Hi Folks,

Radia Perlman in the 70s when at student at MIT did extensive experiments with 
preliterate children and the LOGO turtle and built a number of interfaces for 
them. She also spent some time at Xerox PARC where we duplicated her interfaces 
and did many similar experiments with chldren 3 years on up.

Might be worth exploring what's already been done here to get ideas and takeoff 
points.

Cheers,

Alan




________________________________
From: "fors...@ozonline.com.au" <fors...@ozonline.com.au>
To: iaep@lists.sugarlabs.org
Sent: Saturday, June 13, 2009 7:08:26 PM
Subject: [IAEP]  [Grassroots-l] OLPC in Kindergarten

Edward wrote

"I am working on a version of Turtle Art
that will use icons rather than text labels on the tiles, and I want
to test how much of it the preliterate can grasp, and what we can
teach using that capability. We can demonstrate many topics in Turtle
Art, even if the children can't yet program such demos unaided."

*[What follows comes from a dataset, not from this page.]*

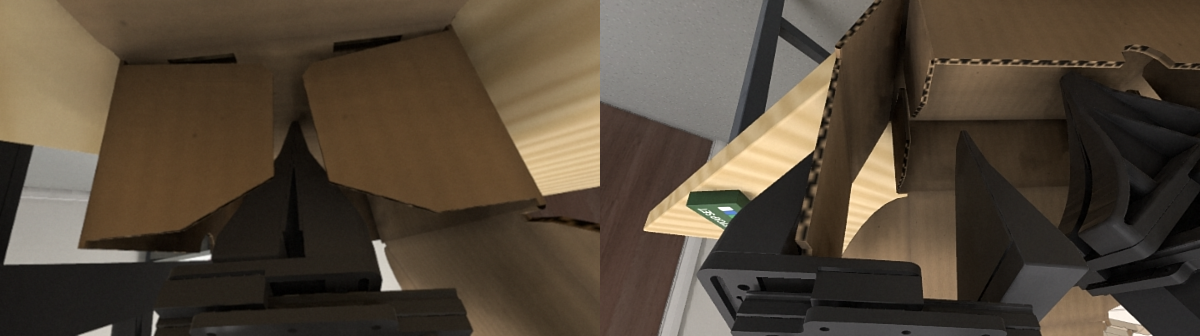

Edward, to progress discussion, I have done a mock up graphic at 
http://wiki.sugarlabs.org/go/User:Tonyforster

I have only done some blocks. I have concentrated on turtle motion, pen and 
flow control.

I think the mathematics blocks are best left as is. 

Others, eg push and pop heap may be too difficult for pre-literate children to 
bother with. Likewise the portfolio and red box tabs. 

(Maybe keyboard input is important enough to bother with but the 2 step process 
it uses, one block to read kyb and another for its value, is conceptually 
difficult. First the interface should be simplified.)

Questions the exercise has raised for me:

To what extent could pre-literate children use Turtle Art?
Are graphics on blocks really better than text?
Does keeping text labels help develop literacy?
What graphics are best? 
Should the more difficult blocks be omitted or kept with text labels?
Should they be on different tabs if retained?
Where can we do user testing and get feedback?